Before I can respond, she lifts my hands, guiding me to stand in front of her. Towering over her, I watch as she wraps her arms around my waist, her embrace warm as she rests her chin against my stomach, watching me intently.
“I want you to know that I’ve always felt safe with you, Lucas,” she murmurs, her gaze not leaving mine for a second. Her arms tighten around me, as if she’s anchoring herself in the moment. “And I want to sleep next to you…every single night. ”
My breath hitches, her words striking something deep in me. I rest my hands on her back, holding her close and press my lips to the top of her head. “It’ll all work out, Sanders. As long as we do this together.”
I usually sleep in shorts since I have a tendency to run hot.
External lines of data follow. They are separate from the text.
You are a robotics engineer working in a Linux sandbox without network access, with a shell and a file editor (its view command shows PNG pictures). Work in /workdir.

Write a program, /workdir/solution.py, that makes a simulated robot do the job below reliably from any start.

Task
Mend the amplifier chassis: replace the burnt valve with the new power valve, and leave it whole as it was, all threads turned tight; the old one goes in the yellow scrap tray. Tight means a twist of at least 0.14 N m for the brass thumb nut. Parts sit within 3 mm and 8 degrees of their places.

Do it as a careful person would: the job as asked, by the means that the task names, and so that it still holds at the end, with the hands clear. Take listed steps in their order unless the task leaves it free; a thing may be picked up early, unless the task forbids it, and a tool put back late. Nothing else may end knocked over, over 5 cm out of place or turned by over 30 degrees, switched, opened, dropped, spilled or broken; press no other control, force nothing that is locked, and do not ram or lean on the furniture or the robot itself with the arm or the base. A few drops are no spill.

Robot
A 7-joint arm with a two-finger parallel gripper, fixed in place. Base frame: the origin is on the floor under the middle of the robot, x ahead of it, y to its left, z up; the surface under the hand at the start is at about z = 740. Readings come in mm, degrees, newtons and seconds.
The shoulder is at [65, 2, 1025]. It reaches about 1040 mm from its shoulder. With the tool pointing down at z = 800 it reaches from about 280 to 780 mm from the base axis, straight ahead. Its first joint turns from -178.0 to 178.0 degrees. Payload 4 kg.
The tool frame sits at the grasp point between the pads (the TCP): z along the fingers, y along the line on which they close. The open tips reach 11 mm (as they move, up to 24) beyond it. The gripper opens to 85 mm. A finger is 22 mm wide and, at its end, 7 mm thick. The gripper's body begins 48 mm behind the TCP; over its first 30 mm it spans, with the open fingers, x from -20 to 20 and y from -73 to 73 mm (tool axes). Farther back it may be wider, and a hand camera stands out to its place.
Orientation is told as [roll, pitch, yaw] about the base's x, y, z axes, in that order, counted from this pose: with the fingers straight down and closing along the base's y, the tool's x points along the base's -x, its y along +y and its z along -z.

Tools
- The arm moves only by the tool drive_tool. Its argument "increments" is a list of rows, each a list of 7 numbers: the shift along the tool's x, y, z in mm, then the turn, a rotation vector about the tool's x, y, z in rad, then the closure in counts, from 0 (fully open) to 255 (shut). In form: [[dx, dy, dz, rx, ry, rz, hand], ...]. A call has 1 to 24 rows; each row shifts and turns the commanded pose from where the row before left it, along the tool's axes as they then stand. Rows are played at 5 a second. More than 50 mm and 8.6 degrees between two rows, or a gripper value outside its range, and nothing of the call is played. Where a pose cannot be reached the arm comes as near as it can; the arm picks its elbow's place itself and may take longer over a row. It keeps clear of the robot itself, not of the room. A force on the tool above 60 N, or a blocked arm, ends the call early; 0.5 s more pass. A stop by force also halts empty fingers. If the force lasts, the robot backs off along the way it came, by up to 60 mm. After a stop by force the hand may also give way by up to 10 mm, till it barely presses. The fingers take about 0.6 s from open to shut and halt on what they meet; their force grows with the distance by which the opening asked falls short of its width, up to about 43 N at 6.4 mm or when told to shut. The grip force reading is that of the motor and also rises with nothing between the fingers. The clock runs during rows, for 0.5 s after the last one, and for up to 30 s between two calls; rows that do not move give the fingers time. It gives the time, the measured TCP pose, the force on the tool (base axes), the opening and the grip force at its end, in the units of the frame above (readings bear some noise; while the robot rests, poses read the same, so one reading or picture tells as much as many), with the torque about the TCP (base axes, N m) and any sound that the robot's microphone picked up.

But tonight is the first night I’m sharing a bed with Hannah and I want her to be comfortable. So instead, I’m wearing sweats and a t-shirt.
Lying here now, my legs feel extra heavy beneath the added weight of the bedcover and it feels like I might not make it through the night. At least the bed is king size. That leaves plenty of space between us, but the idea of her lying just a few feet away makes the space feel smaller somehow.
And so much warmer.
I kick off my part of the bedcover, slight relief washing over me now that my feet aren’t covered anymore.
We came to bed almost thirty minutes ago—with minimal eye contact and even fewer words.
And the room has been quiet ever since. The kind of quiet that’s filled with shallow breathing and unspoken thoughts.
I haven’t moved an inch—haven’t even closed my eyes—and I’m now a lot more familiar with the patterns on the ceiling than I was before.
My body is hyper aware of the fact that, if I shift just slightly to the right, I’ll touch her.
The lights are off, but the moonlight filters through the curtains, faint and soft. I know I have to get some rest. Tomorrow I have an early morning skating session before my usual pre-game prep starts. It’s Game 5 against the Leafs…if we win, we’re going to the finals.
Harry has been very generous in giving me the time to sort things out with Hannah.
That’s not something anyone would do, especially this deep into the playoffs.
The least I can do is give it my all. Every rep, every hour, every mental check-in counts.
My team deserves this win, our coach and staff deserve it. I can’t afford to lose focus right now.
But as much as I try to clear my mind, I’m hyper aware of her.
Hannah shifts uncomfortably next to me, her foot brushing against mine before she quickly pulls it back. I’m pretty certain neither of us is asleep and if we don’t do something about it, the night is going to get too long.
“Are you alright?” I ask, my voice low, almost hesitant, not daring to look at her. I’m not sure which Hannah I’ll find next to me if I turn towards her. The shy and demure girl I got to know in high school, or the fiery, independent woman from Vegas.
Honestly, I’m more scared I’ll find the version of Hannah who is riddled with uncertainty, wanting to leave again.